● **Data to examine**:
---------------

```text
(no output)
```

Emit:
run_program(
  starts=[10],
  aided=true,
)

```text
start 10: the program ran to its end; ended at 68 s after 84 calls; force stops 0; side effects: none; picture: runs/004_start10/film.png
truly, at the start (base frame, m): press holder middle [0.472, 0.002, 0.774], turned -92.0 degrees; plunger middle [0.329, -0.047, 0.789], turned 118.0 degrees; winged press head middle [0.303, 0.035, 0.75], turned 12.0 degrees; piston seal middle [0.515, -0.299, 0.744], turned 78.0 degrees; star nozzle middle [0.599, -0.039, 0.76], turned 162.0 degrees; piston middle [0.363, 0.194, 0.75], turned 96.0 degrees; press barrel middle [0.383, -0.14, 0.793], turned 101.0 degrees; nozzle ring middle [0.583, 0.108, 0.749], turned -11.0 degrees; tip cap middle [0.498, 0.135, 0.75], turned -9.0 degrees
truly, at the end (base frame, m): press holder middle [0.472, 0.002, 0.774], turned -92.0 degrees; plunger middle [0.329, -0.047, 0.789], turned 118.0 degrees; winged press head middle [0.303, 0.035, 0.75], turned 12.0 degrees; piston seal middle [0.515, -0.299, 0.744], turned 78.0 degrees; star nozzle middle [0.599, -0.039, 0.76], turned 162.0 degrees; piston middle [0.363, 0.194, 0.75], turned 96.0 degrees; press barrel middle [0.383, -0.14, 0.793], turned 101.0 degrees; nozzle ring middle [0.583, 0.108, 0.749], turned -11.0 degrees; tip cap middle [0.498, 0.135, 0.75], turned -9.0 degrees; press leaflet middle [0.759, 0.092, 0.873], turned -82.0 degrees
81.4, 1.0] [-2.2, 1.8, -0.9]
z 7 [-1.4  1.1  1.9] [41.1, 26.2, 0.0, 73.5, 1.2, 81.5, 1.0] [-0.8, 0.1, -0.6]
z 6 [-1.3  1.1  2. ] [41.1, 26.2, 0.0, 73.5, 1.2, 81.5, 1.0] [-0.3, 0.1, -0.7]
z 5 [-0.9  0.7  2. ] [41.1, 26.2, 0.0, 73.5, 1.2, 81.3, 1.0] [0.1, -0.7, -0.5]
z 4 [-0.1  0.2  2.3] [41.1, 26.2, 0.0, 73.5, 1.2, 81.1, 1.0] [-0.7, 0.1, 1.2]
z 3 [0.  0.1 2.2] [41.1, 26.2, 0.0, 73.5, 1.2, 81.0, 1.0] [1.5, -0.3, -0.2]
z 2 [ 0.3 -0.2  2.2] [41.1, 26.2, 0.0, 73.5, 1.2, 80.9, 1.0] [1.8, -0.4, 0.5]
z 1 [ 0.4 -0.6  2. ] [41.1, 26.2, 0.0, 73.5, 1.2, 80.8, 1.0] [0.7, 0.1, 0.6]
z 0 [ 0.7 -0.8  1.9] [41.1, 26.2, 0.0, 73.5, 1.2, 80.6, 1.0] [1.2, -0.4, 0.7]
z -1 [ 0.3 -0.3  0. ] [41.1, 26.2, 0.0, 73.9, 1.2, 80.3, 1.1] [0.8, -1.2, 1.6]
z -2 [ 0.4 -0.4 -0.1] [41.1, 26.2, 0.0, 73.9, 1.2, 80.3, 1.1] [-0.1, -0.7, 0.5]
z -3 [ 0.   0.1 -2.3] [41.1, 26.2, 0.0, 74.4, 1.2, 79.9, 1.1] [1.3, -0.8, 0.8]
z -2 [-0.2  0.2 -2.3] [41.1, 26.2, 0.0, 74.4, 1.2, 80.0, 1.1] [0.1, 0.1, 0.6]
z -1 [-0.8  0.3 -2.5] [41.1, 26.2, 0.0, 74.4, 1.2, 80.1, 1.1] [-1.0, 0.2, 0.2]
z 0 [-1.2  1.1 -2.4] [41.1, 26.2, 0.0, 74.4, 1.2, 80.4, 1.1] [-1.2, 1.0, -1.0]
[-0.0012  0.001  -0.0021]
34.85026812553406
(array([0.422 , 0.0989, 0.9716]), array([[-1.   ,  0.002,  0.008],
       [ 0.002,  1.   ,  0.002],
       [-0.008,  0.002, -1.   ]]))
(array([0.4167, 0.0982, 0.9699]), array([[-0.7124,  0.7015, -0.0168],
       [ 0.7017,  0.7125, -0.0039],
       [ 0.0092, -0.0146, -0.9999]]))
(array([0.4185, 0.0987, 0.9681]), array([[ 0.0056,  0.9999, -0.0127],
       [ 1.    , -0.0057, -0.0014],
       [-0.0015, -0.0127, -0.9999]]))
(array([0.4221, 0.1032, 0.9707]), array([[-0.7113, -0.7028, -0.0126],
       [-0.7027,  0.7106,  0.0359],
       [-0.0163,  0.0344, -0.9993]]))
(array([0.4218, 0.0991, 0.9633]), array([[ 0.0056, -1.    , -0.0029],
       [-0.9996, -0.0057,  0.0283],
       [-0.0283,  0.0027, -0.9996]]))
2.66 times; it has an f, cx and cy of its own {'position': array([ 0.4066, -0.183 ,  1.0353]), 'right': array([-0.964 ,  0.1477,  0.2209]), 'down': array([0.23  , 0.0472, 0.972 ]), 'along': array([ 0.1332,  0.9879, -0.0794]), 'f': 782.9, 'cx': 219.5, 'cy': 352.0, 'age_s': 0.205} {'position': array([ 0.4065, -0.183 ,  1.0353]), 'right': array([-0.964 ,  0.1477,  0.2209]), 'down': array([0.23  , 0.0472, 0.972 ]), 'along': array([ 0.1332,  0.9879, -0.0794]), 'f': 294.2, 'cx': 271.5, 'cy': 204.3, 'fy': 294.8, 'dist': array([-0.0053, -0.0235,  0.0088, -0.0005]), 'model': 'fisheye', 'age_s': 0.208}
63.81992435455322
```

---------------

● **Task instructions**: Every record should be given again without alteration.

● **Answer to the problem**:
```text
(no output)
```

Emit:
run_program(
  starts=[10],
  aided=true,
)

```text
start 10: the program ran to its end; ended at 68 s after 84 calls; force stops 0; side effects: none; picture: runs/004_start10/film.png
truly, at the start (base frame, m): press holder middle [0.472, 0.002, 0.774], turned -92.0 degrees; plunger middle [0.329, -0.047, 0.789], turned 118.0 degrees; winged press head middle [0.303, 0.035, 0.75], turned 12.0 degrees; piston seal middle [0.515, -0.299, 0.744], turned 78.0 degrees; star nozzle middle [0.599, -0.039, 0.76], turned 162.0 degrees; piston middle [0.363, 0.194, 0.75], turned 96.0 degrees; press barrel middle [0.383, -0.14, 0.793], turned 101.0 degrees; nozzle ring middle [0.583, 0.108, 0.749], turned -11.0 degrees; tip cap middle [0.498, 0.135, 0.75], turned -9.0 degrees
truly, at the end (base frame, m): press holder middle [0.472, 0.002, 0.774], turned -92.0 degrees; plunger middle [0.329, -0.047, 0.789], turned 118.0 degrees; winged press head middle [0.303, 0.035, 0.75], turned 12.0 degrees; piston seal middle [0.515, -0.299, 0.744], turned 78.0 degrees; star nozzle middle [0.599, -0.039, 0.76], turned 162.0 degrees; piston middle [0.363, 0.194, 0.75], turned 96.0 degrees; press barrel middle [0.383, -0.14, 0.793], turned 101.0 degrees; nozzle ring middle [0.583, 0.108, 0.749], turned -11.0 degrees; tip cap middle [0.498, 0.135, 0.75], turned -9.0 degrees; press leaflet middle [0.759, 0.092, 0.873], turned -82.0 degrees
81.4, 1.0] [-2.2, 1.8, -0.9]
z 7 [-1.4  1.1  1.9] [41.1, 26.2, 0.0, 73.5, 1.2, 81.5, 1.0] [-0.8, 0.1, -0.6]
z 6 [-1.3  1.1  2. ] [41.1, 26.2, 0.0, 73.5, 1.2, 81.5, 1.0] [-0.3, 0.1, -0.7]
z 5 [-0.9  0.7  2. ] [41.1, 26.2, 0.0, 73.5, 1.2, 81.3, 1.0] [0.1, -0.7, -0.5]
z 4 [-0.1  0.2  2.3] [41.1, 26.2, 0.0, 73.5, 1.2, 81.1, 1.0] [-0.7, 0.1, 1.2]
z 3 [0.  0.1 2.2] [41.1, 26.2, 0.0, 73.5, 1.2, 81.0, 1.0] [1.5, -0.3, -0.2]
z 2 [ 0.3 -0.2  2.2] [41.1, 26.2, 0.0, 73.5, 1.2, 80.9, 1.0] [1.8, -0.4, 0.5]
z 1 [ 0.4 -0.6  2. ] [41.1, 26.2, 0.0, 73.5, 1.2, 80.8, 1.0] [0.7, 0.1, 0.6]
z 0 [ 0.7 -0.8  1.9] [41.1, 26.2, 0.0, 73.5, 1.2, 80.6, 1.0] [1.2, -0.4, 0.7]
z -1 [ 0.3 -0.3  0. ] [41.1, 26.2, 0.0, 73.9, 1.2, 80.3, 1.1] [0.8, -1.2, 1.6]
z -2 [ 0.4 -0.4 -0.1] [41.1, 26.2, 0.0, 73.9, 1.2, 80.3, 1.1] [-0.1, -0.7, 0.5]
z -3 [ 0.   0.1 -2.3] [41.1, 26.2, 0.0, 74.4, 1.2, 79.9, 1.1] [1.3, -0.8, 0.8]
z -2 [-0.2  0.2 -2.3] [41.1, 26.2, 0.0, 74.4, 1.2, 80.0, 1.1] [0.1, 0.1, 0.6]
z -1 [-0.8  0.3 -2.5] [41.1, 26.2, 0.0, 74.4, 1.2, 80.1, 1.1] [-1.0, 0.2, 0.2]
z 0 [-1.2  1.1 -2.4] [41.1, 26.2, 0.0, 74.4, 1.2, 80.4, 1.1] [-1.2, 1.0, -1.0]
[-0.0012  0.001  -0.0021]
34.85026812553406
(array([0.422 , 0.0989, 0.9716]), array([[-1.   ,  0.002,  0.008],
       [ 0.002,  1.   ,  0.002],
       [-0.008,  0.002, -1.   ]]))
(array([0.4167, 0.0982, 0.9699]), array([[-0.7124,  0.7015, -0.0168],
       [ 0.7017,  0.7125, -0.0039],
       [ 0.0092, -0.0146, -0.9999]]))
(array([0.4185, 0.0987, 0.9681]), array([[ 0.0056,  0.9999, -0.0127],
       [ 1.    , -0.0057, -0.0014],
       [-0.0015, -0.0127, -0.9999]]))
(array([0.4221, 0.1032, 0.9707]), array([[-0.7113, -0.7028, -0.0126],
       [-0.7027,  0.7106,  0.0359],
       [-0.0163,  0.0344, -0.9993]]))
(array([0.4218, 0.0991, 0.9633]), array([[ 0.0056, -1.    , -0.0029],
       [-0.9996, -0.0057,  0.0283],
       [-0.0283,  0.0027, -0.9996]]))
2.66 times; it has an f, cx and cy of its own {'position': array([ 0.4066, -0.183 ,  1.0353]), 'right': array([-0.964 ,  0.1477,  0.2209]), 'down': array([0.23  , 0.0472, 0.972 ]), 'along': array([ 0.1332,  0.9879, -0.0794]), 'f': 782.9, 'cx': 219.5, 'cy': 352.0, 'age_s': 0.205} {'position': array([ 0.4065, -0.183 ,  1.0353]), 'right': array([-0.964 ,  0.1477,  0.2209]), 'down': array([0.23  , 0.0472, 0.972 ]), 'along': array([ 0.1332,  0.9879, -0.0794]), 'f': 294.2, 'cx': 271.5, 'cy': 204.3, 'fy': 294.8, 'dist': array([-0.0053, -0.0235,  0.0088, -0.0005]), 'model': 'fisheye', 'age_s': 0.208}
63.81992435455322
```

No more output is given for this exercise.